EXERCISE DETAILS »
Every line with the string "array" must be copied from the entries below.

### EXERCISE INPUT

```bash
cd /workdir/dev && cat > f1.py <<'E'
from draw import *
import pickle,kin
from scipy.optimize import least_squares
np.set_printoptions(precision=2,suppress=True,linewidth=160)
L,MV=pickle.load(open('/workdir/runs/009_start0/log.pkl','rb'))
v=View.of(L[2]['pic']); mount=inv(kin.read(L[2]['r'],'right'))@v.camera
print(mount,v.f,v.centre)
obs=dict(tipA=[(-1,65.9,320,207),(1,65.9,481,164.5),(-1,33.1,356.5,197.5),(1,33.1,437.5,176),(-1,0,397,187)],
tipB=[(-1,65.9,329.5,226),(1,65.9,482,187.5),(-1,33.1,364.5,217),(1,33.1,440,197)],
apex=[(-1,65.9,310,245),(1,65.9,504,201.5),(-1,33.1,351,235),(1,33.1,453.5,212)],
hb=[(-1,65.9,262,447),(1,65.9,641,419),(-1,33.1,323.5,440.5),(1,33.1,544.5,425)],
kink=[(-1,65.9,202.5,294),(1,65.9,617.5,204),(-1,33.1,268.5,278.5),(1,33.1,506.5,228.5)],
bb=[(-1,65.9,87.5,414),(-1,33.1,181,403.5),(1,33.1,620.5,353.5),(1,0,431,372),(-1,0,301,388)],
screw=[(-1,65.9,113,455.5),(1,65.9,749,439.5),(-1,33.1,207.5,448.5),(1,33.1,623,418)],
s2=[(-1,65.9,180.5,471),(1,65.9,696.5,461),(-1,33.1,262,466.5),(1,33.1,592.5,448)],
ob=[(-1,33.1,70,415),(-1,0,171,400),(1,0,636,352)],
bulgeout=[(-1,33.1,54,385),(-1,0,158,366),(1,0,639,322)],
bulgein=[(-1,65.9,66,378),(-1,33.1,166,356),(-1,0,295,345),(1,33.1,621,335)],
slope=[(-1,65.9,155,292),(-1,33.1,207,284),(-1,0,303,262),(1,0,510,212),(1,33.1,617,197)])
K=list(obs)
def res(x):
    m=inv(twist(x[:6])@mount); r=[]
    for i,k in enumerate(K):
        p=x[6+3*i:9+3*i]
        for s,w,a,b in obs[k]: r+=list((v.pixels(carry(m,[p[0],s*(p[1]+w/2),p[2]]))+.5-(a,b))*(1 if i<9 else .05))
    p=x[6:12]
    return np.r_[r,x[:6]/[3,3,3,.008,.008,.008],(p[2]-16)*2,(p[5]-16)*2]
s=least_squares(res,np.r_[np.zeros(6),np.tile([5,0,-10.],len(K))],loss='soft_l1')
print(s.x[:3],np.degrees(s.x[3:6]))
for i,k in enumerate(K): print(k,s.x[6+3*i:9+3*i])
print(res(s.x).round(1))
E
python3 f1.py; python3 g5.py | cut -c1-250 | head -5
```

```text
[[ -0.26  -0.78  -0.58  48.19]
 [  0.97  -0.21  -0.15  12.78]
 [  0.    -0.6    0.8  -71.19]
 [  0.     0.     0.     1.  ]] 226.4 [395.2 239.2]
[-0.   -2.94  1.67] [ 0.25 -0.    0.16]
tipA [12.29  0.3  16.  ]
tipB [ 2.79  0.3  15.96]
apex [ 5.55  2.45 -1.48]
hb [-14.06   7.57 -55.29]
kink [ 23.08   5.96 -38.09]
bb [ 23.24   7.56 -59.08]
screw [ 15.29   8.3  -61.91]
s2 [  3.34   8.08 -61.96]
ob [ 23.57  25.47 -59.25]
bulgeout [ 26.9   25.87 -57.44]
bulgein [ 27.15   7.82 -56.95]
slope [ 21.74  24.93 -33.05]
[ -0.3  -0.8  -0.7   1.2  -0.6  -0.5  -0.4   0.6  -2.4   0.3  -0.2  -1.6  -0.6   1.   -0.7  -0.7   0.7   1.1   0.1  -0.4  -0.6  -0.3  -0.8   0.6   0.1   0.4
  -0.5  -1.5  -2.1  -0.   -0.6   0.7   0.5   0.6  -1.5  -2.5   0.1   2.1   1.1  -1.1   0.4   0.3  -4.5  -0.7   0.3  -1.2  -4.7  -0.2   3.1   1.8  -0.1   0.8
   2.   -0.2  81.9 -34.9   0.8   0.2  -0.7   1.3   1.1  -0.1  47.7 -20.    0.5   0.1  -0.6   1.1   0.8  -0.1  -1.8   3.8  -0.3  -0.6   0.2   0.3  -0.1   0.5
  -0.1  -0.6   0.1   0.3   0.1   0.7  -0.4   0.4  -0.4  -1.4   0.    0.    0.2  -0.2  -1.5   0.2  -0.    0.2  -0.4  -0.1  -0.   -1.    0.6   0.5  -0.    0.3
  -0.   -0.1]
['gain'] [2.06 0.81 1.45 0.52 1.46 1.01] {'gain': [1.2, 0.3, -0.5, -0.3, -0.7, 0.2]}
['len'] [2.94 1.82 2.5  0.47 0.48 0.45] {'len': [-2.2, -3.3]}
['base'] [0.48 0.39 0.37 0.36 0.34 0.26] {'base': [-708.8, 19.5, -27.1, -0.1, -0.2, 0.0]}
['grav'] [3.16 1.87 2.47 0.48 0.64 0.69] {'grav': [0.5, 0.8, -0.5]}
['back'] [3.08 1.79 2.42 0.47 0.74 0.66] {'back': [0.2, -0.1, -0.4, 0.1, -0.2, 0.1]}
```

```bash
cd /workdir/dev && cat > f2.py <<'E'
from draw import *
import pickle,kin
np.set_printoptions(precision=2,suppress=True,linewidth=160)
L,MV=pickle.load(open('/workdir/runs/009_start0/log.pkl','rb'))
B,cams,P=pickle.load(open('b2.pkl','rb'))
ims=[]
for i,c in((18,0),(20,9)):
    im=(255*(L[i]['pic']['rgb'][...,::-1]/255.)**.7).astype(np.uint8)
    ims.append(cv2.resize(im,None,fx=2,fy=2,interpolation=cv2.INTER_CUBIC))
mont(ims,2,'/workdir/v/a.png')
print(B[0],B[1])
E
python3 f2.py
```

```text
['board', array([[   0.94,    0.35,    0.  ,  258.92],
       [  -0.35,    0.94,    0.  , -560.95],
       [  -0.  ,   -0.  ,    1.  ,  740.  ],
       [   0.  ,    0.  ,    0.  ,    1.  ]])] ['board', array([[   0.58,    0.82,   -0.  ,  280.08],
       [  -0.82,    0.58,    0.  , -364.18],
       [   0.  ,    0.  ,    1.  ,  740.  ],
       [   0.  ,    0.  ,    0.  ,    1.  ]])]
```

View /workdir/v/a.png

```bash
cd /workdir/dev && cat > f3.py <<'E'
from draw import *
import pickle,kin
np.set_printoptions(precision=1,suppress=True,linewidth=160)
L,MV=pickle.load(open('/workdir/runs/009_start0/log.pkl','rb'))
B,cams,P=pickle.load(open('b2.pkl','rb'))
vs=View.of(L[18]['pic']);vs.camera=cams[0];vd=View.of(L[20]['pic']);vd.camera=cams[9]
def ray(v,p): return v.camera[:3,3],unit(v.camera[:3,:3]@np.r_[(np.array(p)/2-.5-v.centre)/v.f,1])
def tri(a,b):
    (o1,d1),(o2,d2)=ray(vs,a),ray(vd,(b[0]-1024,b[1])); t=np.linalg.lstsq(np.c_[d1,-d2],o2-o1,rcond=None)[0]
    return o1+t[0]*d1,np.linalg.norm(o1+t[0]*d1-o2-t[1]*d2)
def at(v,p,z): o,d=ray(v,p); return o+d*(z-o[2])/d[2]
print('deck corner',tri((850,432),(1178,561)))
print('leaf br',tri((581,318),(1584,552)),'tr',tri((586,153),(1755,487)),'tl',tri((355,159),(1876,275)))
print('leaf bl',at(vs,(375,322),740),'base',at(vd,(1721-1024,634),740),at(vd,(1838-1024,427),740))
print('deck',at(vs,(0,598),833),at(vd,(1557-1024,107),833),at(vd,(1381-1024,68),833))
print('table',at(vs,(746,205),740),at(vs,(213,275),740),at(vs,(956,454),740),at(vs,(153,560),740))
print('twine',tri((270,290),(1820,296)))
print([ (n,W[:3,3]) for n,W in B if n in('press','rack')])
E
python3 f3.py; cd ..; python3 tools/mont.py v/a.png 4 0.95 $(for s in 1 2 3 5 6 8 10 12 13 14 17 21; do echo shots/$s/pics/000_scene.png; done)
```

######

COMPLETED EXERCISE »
['board', array([[   0.94,    0.35,    0.  ,  258.92],
       [   0.  ,    0.  ,    0.  ,    1.  ]])] ['board', array([[   0.58,    0.82,   -0.  ,  280.08],
def ray(v,p): return v.camera[:3,3],unit(v.camera[:3,:3]@np.r_[(np.array(p)/2-.5-v.centre)/v.f,1])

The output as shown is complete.